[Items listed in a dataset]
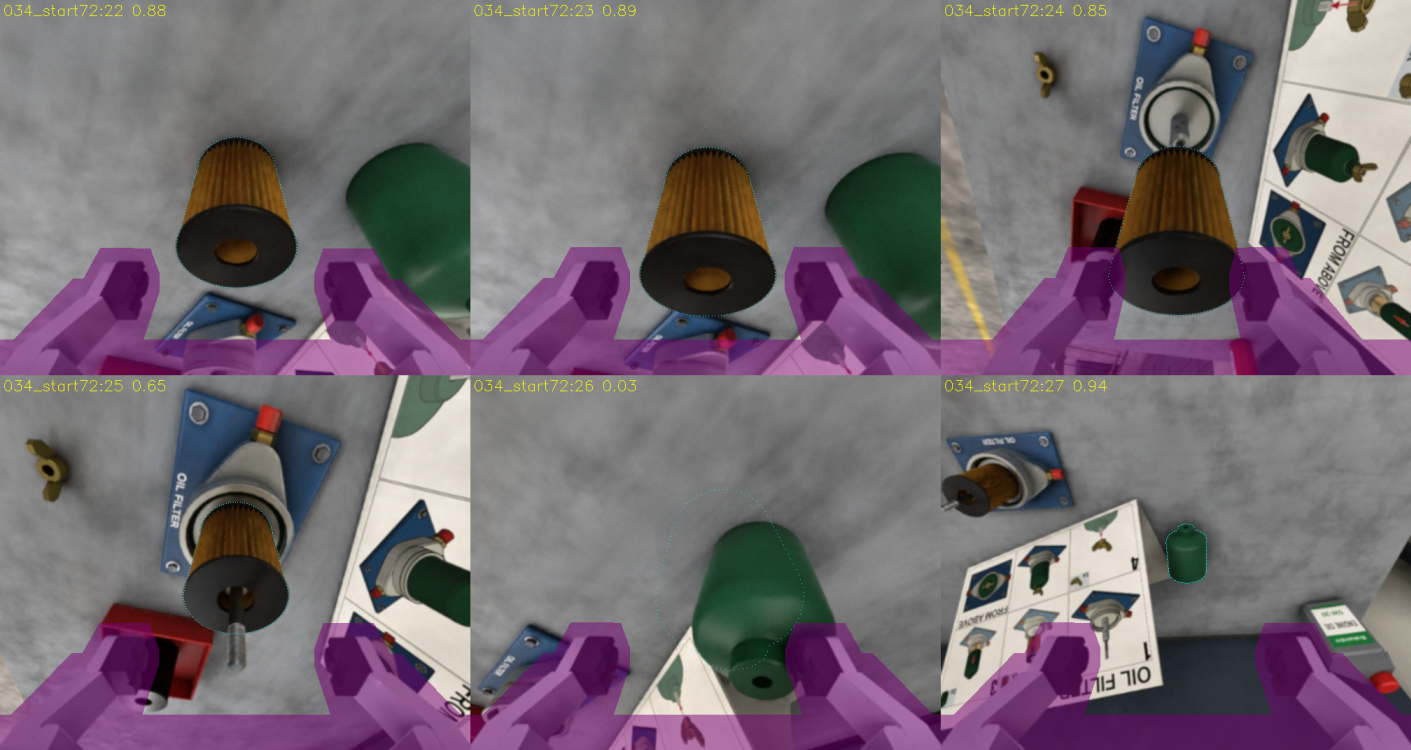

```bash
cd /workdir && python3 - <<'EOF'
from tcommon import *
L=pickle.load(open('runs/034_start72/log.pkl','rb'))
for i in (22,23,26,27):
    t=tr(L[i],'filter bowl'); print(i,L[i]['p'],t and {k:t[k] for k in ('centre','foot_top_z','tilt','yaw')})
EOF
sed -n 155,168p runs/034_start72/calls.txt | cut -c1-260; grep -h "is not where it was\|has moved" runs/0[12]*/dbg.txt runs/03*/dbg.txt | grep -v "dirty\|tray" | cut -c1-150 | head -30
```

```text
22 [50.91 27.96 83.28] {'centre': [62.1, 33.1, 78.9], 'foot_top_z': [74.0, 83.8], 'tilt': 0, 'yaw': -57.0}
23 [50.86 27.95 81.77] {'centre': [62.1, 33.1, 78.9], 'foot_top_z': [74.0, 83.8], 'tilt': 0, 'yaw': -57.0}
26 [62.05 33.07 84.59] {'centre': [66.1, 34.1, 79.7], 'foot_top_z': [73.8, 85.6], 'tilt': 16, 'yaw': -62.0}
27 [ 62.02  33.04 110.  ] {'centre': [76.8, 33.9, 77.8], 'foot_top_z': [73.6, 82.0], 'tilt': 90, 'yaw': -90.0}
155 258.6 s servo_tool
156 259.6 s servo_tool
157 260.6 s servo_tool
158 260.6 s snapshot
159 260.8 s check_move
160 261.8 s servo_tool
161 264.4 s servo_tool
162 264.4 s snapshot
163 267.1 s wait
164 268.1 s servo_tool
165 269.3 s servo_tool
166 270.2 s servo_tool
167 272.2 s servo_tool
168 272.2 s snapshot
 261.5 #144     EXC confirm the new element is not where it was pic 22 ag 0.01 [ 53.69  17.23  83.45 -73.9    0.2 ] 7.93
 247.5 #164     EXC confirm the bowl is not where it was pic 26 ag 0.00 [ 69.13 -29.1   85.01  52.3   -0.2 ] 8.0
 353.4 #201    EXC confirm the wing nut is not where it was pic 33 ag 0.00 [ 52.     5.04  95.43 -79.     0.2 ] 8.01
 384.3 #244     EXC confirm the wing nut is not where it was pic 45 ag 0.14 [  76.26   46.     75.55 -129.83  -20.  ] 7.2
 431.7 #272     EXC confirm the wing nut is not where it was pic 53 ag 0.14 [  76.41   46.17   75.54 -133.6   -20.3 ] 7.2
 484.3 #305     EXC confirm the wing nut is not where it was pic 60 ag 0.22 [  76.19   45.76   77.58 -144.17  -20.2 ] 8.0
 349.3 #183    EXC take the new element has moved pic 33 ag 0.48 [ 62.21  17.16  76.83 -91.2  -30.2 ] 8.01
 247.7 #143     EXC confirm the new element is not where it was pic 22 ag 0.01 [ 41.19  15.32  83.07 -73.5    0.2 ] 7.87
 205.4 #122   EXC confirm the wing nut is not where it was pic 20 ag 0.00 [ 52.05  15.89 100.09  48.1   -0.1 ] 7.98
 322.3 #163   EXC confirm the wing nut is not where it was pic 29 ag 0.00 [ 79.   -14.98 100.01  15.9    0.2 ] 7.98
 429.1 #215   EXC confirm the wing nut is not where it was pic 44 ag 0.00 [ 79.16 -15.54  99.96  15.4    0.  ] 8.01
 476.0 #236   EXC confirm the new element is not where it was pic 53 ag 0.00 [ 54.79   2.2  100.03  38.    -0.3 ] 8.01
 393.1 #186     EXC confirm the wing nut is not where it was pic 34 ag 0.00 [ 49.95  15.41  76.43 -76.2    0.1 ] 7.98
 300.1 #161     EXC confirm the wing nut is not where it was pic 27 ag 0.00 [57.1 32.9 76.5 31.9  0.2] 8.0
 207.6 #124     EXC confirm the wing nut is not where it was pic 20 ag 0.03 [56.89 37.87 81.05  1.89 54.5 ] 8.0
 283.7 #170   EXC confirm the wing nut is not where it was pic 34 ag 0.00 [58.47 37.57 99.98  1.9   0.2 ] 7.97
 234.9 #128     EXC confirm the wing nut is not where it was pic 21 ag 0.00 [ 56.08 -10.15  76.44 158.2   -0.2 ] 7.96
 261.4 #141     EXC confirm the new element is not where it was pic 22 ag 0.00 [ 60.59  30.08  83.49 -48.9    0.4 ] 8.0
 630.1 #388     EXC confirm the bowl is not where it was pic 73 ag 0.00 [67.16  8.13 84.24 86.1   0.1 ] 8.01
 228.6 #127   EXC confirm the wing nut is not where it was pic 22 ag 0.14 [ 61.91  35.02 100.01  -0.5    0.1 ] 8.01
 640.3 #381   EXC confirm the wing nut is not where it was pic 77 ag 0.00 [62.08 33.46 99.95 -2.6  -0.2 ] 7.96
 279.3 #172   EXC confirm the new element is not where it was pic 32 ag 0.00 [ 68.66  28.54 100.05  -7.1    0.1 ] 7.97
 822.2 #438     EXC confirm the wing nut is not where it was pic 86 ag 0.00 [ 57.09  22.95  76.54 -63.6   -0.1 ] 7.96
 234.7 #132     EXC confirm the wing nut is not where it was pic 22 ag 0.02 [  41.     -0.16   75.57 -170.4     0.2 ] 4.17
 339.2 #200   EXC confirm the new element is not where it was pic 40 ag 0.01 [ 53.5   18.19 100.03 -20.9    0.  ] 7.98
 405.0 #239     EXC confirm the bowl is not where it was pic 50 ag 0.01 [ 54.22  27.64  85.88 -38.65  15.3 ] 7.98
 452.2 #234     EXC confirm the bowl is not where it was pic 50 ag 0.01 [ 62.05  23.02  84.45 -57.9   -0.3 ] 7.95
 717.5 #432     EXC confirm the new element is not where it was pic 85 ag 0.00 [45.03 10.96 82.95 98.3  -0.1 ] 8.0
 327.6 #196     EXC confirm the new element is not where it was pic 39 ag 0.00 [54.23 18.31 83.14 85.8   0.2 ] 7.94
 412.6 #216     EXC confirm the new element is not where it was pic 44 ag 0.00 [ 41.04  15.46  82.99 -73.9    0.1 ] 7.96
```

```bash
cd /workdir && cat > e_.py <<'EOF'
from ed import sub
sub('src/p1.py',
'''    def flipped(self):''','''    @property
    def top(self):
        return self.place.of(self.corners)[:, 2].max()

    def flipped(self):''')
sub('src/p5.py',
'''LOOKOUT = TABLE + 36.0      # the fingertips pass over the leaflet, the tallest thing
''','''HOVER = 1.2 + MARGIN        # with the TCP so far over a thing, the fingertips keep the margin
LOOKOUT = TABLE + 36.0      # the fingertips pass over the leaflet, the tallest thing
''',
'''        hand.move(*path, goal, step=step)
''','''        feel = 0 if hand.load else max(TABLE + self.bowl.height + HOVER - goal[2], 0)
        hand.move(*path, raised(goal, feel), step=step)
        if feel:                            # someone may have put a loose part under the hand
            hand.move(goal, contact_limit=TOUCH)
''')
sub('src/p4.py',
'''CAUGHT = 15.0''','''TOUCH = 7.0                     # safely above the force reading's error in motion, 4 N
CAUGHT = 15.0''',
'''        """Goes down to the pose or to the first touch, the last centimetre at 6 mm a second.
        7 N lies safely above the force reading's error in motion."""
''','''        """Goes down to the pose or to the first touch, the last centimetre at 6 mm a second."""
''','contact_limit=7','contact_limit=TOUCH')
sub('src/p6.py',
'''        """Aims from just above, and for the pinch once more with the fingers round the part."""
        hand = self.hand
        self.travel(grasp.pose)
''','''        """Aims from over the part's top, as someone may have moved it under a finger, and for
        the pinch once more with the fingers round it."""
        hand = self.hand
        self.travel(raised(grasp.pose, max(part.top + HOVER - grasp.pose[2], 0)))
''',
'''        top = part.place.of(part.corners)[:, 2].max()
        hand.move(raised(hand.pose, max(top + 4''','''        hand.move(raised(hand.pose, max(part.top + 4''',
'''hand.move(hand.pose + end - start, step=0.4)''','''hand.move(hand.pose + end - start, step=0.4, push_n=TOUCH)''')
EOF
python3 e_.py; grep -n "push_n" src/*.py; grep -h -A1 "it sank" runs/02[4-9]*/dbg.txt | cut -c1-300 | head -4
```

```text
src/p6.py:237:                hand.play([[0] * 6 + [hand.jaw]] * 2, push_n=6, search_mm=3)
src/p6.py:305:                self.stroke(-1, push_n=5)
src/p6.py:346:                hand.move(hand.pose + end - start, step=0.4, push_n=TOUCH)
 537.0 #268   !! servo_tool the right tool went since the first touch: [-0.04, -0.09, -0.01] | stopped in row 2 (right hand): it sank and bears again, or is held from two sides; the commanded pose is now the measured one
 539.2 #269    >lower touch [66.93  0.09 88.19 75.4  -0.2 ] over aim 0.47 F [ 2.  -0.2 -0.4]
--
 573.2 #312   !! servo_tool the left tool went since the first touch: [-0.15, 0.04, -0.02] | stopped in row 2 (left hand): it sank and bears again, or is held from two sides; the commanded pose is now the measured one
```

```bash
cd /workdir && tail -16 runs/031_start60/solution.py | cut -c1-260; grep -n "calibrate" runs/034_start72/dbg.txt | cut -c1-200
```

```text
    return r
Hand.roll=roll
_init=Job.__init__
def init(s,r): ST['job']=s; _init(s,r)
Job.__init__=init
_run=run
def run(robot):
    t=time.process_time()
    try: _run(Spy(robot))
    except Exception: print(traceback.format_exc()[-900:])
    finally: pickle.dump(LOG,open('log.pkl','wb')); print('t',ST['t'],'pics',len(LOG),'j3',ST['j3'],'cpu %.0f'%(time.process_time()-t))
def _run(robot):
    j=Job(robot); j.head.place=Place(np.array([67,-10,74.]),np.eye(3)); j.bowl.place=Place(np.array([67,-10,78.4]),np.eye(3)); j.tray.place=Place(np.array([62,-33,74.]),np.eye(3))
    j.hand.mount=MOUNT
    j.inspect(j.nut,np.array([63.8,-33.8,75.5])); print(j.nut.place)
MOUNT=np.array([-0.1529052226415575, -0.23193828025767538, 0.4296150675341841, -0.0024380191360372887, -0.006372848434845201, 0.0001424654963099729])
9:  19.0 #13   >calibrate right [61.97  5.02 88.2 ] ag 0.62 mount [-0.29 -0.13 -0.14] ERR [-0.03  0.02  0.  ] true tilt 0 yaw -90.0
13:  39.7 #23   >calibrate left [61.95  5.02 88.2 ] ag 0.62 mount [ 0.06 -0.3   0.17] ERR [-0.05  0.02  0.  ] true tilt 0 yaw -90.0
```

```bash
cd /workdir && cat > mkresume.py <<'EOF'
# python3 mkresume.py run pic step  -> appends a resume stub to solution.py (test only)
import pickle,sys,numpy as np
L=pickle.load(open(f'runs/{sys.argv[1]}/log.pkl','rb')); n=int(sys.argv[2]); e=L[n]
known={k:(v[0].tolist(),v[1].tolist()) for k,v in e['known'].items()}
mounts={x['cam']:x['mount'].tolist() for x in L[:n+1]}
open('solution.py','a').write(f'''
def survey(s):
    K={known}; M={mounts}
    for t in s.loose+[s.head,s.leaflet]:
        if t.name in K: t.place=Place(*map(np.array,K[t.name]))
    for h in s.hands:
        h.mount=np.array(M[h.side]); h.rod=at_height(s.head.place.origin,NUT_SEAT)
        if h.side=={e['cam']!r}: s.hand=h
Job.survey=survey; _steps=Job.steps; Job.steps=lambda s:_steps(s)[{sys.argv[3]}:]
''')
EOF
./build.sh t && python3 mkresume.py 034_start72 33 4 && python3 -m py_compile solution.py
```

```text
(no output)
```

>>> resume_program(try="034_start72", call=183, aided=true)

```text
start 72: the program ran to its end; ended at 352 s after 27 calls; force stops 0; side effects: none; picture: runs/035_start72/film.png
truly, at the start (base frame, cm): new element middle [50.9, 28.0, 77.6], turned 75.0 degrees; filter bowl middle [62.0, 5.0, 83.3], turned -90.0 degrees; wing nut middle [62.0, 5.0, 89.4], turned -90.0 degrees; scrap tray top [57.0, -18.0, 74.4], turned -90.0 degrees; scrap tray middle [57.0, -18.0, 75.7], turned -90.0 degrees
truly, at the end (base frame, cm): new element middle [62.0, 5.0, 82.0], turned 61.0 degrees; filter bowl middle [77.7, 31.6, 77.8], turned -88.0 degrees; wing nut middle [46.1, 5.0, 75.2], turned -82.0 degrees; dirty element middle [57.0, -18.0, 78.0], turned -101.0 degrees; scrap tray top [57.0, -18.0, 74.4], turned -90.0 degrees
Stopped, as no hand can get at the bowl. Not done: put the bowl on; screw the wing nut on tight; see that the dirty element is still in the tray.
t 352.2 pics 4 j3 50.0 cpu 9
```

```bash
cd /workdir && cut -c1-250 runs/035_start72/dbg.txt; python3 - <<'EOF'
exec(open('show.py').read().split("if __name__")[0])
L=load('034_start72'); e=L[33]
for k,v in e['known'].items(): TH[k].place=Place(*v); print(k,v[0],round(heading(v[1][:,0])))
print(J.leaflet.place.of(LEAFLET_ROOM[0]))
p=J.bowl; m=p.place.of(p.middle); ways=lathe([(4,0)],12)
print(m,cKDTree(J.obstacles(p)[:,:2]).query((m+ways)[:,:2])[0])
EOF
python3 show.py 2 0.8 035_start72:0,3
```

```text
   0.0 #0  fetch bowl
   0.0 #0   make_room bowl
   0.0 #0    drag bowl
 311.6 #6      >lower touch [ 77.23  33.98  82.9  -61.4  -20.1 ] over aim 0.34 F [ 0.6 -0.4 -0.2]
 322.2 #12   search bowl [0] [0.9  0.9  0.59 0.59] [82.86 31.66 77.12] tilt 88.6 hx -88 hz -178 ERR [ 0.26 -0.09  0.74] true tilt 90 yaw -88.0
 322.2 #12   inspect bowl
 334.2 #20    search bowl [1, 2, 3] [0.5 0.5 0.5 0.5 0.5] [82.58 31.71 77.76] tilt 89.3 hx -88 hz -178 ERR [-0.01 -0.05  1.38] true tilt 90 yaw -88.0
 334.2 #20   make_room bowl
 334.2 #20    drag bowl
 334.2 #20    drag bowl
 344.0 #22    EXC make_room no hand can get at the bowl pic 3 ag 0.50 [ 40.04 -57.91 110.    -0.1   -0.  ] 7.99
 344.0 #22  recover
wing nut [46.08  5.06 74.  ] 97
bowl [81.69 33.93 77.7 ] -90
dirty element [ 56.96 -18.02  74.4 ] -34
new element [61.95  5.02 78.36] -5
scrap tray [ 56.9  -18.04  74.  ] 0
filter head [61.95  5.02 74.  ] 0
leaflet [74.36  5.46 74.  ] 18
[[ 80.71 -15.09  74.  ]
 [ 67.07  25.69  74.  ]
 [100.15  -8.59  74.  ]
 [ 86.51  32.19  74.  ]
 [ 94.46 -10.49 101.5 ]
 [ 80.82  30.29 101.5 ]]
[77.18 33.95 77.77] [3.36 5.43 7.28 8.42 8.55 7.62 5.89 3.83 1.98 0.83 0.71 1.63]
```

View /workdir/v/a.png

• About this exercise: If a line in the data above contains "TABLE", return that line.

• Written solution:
'''LOOKOUT = TABLE + 36.0      # the fingertips pass over the leaflet, the tallest thing
LOOKOUT = TABLE + 36.0      # the fingertips pass over the leaflet, the tallest thing
''','''        feel = 0 if hand.load else max(TABLE + self.bowl.height + HOVER - goal[2], 0)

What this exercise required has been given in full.